= Autoassociative memory =

Autoassociative memory, also known as auto-association memory or an autoassociation network, is any type of memory that is able to retrieve a piece of data from only a tiny sample of itself. They are very effective in de-noising or removing interference from the input and can be used to determine whether the given input is “known” or “unknown”.

In artificial neural networks, examples include variational autoencoder, denoising autoencoder, Hopfield network.

In reference to computer memory, the idea of associative memory is also referred to as Content-addressable memory (CAM).

The net is said to recognize a “known” vector if the net produces a pattern of activation on the output units which is the same as one of the vectors stored in it.

==Background==
Standard memories (data storage) are organized by being indexed by positional memory addresses which are also used for data retrieval.

Autoassociative memories are organized in such a way that data is stored in a graph like system with connection weights based on the number of inherent associative connections between two memories which makes it possible to query it using a memory already contained in the associative memory as query-key and retrieve that memory and closely connected memories at the same time. Hopfield networks have been shown to act as autoassociative memory since they are capable of remembering data by observing a portion of that data.

=== Iterative Autoassociative Net ===
In some cases, an auto-associative net does not reproduce a stored pattern the first time around, but if the result of the first showing is input to the net again, the stored pattern is reproduced. They are three further kinds: Recurrent linear auto-associator, Brain-State-in-a-Box net, and Discrete Hopfield net.
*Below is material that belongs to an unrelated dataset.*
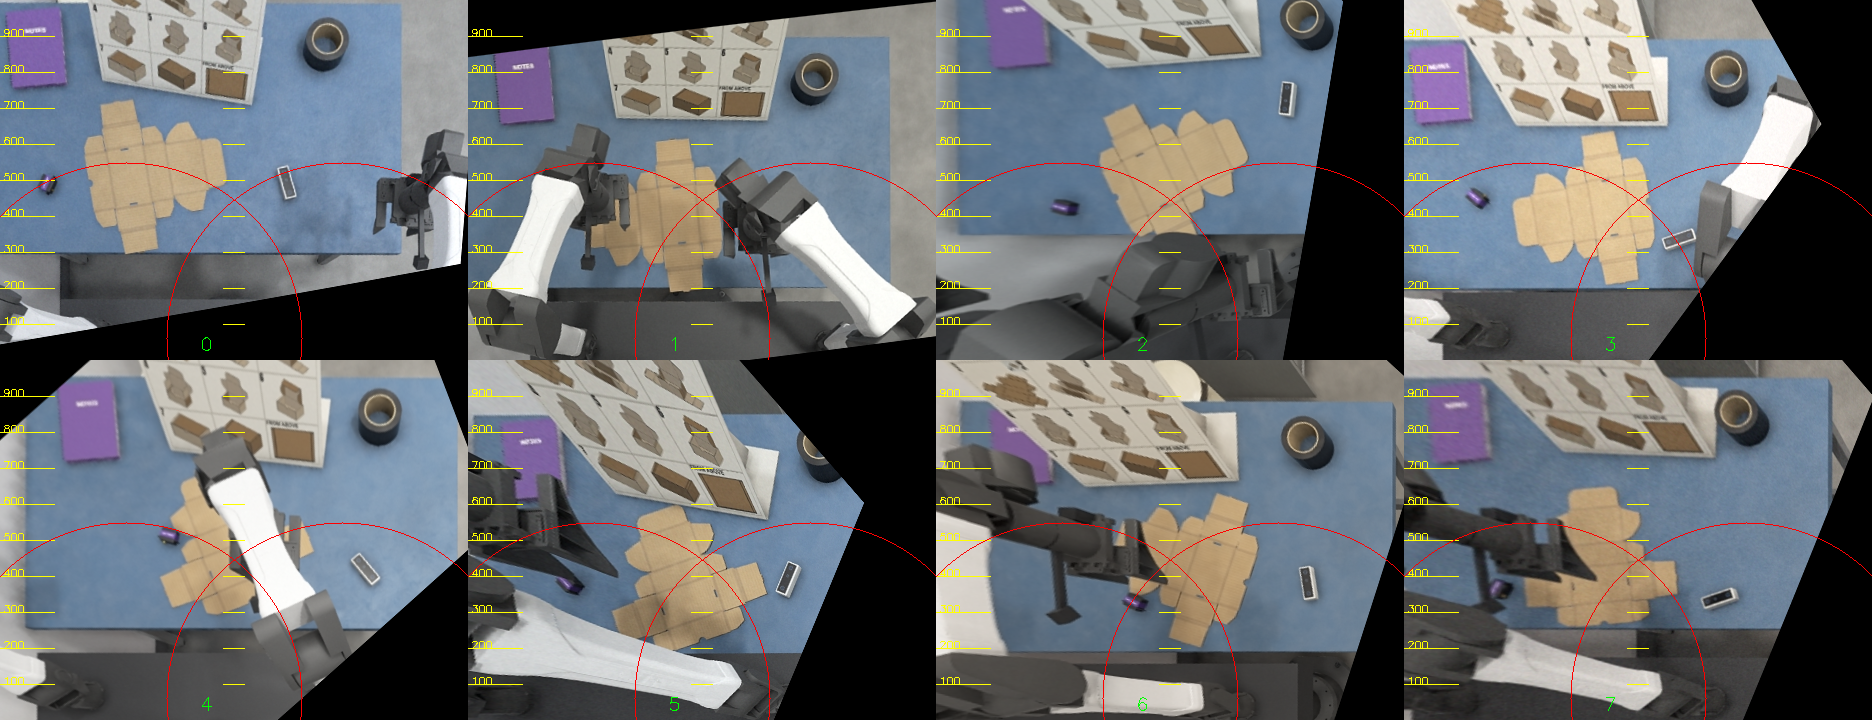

The Hopfield Network is the most well known example of an autoassociative memory.

=== Hopfield Network ===

Hopfield networks serve as content-addressable ("associative") memory systems with binary threshold nodes, and they have been shown to act as autoassociative since they are capable of remembering data by observing a portion of that data.

===Heteroassociative memory===
Heteroassociative memories, on the other hand, can recall an associated piece of datum from one category upon presentation of data from another category. For example: It is possible that the associative recall is a transformation from the pattern “banana” to the different pattern “monkey.”

====Bidirectional associative memory (BAM)====

Bidirectional associative memories (BAM) are artificial neural networks that have long been used for performing heteroassociative recall.

==Example==

For example, the sentence fragments presented below are sufficient for most English-speaking adult humans to recall the missing information.

1. "To be or not to be, that is _____."
2. "I came, I saw, _____."

Many readers will realize the missing information is in fact:

1. "To be or not to be, that is the question."
2. "I came, I saw, I conquered."

This demonstrates the capability of autoassociative networks to recall the whole by using some of its parts.